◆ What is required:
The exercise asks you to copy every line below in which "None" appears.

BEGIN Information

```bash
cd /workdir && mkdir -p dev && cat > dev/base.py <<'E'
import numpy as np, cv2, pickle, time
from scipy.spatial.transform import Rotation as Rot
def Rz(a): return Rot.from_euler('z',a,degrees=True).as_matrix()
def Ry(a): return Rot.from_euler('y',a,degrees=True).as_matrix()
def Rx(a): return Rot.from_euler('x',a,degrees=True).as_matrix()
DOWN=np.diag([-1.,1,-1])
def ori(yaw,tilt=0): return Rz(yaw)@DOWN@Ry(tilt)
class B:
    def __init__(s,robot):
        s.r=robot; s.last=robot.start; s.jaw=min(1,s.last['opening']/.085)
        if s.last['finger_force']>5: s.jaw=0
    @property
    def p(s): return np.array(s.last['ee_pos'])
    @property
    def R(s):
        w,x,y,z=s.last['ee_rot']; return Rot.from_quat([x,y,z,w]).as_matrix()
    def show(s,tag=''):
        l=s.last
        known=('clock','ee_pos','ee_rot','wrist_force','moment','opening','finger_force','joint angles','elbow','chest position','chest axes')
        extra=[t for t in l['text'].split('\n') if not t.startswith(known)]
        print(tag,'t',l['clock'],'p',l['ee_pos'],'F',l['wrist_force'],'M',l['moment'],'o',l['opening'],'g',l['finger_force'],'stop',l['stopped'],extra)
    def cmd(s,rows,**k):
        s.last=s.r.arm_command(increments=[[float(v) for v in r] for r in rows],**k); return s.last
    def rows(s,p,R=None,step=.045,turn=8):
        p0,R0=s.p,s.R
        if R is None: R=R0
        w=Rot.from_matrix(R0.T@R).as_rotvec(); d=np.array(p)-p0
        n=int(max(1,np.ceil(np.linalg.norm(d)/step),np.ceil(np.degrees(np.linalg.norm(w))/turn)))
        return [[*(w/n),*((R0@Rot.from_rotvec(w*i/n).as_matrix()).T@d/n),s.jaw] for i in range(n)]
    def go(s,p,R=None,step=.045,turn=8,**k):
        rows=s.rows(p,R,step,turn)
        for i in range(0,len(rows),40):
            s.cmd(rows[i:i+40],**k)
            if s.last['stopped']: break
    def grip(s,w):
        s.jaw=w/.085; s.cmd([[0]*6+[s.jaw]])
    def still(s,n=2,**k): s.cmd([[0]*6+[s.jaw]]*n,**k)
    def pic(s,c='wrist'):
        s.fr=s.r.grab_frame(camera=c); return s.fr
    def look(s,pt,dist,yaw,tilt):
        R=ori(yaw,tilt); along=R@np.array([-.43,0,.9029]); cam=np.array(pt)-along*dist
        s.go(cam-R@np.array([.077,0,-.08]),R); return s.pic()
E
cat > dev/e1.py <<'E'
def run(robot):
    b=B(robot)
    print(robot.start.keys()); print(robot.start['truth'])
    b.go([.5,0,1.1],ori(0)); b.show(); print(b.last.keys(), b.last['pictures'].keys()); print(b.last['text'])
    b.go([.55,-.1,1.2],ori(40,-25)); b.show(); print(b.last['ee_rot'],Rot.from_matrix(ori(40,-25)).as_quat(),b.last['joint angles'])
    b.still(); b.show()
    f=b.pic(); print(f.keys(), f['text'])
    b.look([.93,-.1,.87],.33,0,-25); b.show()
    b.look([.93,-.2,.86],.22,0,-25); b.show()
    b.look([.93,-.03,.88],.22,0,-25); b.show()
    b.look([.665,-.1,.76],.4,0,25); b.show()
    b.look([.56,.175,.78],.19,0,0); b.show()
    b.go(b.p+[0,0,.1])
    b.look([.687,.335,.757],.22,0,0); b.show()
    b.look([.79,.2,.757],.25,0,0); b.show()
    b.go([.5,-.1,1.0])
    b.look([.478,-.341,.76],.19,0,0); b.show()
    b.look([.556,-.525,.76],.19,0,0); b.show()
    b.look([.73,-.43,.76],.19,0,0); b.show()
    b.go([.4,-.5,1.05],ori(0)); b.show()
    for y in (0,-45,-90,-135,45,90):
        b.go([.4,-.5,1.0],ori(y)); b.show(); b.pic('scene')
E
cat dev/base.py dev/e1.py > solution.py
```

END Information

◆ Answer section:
    def rows(s,p,R=None,step=.045,turn=8):
        if R is None: R=R0
    def go(s,p,R=None,step=.045,turn=8,**k):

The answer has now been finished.